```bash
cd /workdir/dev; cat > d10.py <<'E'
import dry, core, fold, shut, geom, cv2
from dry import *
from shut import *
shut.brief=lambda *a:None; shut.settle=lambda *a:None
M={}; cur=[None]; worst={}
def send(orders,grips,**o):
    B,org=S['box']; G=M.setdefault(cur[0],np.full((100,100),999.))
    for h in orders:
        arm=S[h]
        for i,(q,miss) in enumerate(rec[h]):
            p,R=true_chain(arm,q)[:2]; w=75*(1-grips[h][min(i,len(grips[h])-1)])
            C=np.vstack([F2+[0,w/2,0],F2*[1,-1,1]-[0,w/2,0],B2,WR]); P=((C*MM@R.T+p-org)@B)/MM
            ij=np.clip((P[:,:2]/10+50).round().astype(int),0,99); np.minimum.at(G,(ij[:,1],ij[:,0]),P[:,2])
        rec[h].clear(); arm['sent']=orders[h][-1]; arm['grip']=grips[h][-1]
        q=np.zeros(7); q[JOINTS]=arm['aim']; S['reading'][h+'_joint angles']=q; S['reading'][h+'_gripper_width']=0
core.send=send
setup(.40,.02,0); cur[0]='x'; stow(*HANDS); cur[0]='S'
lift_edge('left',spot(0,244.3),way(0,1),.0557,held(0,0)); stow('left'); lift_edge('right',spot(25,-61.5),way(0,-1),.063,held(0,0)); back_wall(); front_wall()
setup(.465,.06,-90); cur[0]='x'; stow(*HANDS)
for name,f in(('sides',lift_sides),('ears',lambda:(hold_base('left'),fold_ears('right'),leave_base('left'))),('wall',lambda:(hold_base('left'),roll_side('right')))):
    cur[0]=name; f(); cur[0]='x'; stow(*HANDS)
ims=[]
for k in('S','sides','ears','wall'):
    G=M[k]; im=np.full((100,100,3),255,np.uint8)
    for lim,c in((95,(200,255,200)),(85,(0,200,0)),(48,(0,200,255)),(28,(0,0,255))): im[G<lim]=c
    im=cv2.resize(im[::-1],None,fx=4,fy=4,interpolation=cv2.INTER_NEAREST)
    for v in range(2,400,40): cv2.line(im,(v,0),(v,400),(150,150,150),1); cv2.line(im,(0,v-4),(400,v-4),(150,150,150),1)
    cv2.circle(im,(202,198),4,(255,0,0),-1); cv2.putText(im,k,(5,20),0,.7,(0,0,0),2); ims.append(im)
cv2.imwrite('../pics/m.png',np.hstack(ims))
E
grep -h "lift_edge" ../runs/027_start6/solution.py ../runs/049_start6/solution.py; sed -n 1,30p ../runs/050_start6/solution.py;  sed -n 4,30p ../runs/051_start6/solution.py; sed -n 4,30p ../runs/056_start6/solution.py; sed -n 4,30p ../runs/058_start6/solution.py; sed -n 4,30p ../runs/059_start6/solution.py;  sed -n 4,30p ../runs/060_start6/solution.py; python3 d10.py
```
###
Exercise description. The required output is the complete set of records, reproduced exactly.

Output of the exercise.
```bash
cd /workdir/dev; cat > d10.py <<'E'
import dry, core, fold, shut, geom, cv2
from dry import *
from shut import *
shut.brief=lambda *a:None; shut.settle=lambda *a:None
M={}; cur=[None]; worst={}
def send(orders,grips,**o):
    B,org=S['box']; G=M.setdefault(cur[0],np.full((100,100),999.))
    for h in orders:
        arm=S[h]
        for i,(q,miss) in enumerate(rec[h]):
            p,R=true_chain(arm,q)[:2]; w=75*(1-grips[h][min(i,len(grips[h])-1)])
            C=np.vstack([F2+[0,w/2,0],F2*[1,-1,1]-[0,w/2,0],B2,WR]); P=((C*MM@R.T+p-org)@B)/MM
            ij=np.clip((P[:,:2]/10+50).round().astype(int),0,99); np.minimum.at(G,(ij[:,1],ij[:,0]),P[:,2])
        rec[h].clear(); arm['sent']=orders[h][-1]; arm['grip']=grips[h][-1]
        q=np.zeros(7); q[JOINTS]=arm['aim']; S['reading'][h+'_joint angles']=q; S['reading'][h+'_gripper_width']=0
core.send=send
setup(.40,.02,0); cur[0]='x'; stow(*HANDS); cur[0]='S'
lift_edge('left',spot(0,244.3),way(0,1),.0557,held(0,0)); stow('left'); lift_edge('right',spot(25,-61.5),way(0,-1),.063,held(0,0)); back_wall(); front_wall()
setup(.465,.06,-90); cur[0]='x'; stow(*HANDS)
for name,f in(('sides',lift_sides),('ears',lambda:(hold_base('left'),fold_ears('right'),leave_base('left'))),('wall',lambda:(hold_base('left'),roll_side('right')))):
    cur[0]=name; f(); cur[0]='x'; stow(*HANDS)
ims=[]
for k in('S','sides','ears','wall'):
    G=M[k]; im=np.full((100,100,3),255,np.uint8)
    for lim,c in((95,(200,255,200)),(85,(0,200,0)),(48,(0,200,255)),(28,(0,0,255))): im[G<lim]=c
    im=cv2.resize(im[::-1],None,fx=4,fy=4,interpolation=cv2.INTER_NEAREST)
    for v in range(2,400,40): cv2.line(im,(v,0),(v,400),(150,150,150),1); cv2.line(im,(0,v-4),(400,v-4),(150,150,150),1)
    cv2.circle(im,(202,198),4,(255,0,0),-1); cv2.putText(im,k,(5,20),0,.7,(0,0,0),2); ims.append(im)
cv2.imwrite('../pics/m.png',np.hstack(ims))
E
grep -h "lift_edge" ../runs/027_start6/solution.py ../runs/049_start6/solution.py; sed -n 1,30p ../runs/050_start6/solution.py;  sed -n 4,30p ../runs/051_start6/solution.py; sed -n 4,30p ../runs/056_start6/solution.py; sed -n 4,30p ../runs/058_start6/solution.py; sed -n 4,30p ../runs/059_start6/solution.py;  sed -n 4,30p ../runs/060_start6/solution.py; python3 d10.py
```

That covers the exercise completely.